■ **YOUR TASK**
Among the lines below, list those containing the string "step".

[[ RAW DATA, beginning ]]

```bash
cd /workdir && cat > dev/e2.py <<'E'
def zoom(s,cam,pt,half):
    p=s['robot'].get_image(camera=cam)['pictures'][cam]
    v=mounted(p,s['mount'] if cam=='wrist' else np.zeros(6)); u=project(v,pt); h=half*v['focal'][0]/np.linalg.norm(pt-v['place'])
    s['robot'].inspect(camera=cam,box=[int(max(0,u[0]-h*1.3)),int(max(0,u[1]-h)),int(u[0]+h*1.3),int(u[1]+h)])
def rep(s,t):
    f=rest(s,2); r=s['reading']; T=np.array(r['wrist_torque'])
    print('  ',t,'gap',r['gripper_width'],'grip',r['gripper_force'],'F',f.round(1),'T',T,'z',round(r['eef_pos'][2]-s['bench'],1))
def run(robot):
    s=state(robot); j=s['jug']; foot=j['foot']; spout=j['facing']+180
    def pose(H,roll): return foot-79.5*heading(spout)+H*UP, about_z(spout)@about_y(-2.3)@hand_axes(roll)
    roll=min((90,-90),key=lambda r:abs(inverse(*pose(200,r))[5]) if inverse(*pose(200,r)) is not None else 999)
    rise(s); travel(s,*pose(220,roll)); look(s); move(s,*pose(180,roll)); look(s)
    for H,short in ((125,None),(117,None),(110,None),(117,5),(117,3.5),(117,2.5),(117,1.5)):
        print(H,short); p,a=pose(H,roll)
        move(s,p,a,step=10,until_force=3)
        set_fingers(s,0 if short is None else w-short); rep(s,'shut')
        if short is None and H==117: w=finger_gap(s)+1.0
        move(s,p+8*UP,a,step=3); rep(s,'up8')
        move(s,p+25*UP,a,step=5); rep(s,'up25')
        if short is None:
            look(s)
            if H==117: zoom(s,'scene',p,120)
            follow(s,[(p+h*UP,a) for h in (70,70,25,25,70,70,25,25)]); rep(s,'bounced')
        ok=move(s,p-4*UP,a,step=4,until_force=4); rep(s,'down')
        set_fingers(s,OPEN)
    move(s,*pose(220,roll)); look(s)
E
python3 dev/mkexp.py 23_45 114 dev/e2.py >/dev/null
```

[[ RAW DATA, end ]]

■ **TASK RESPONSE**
        move(s,p,a,step=10,until_force=3)
        move(s,p+8*UP,a,step=3); rep(s,'up8')
        move(s,p+25*UP,a,step=5); rep(s,'up25')
        ok=move(s,p-4*UP,a,step=4,until_force=4); rep(s,'down')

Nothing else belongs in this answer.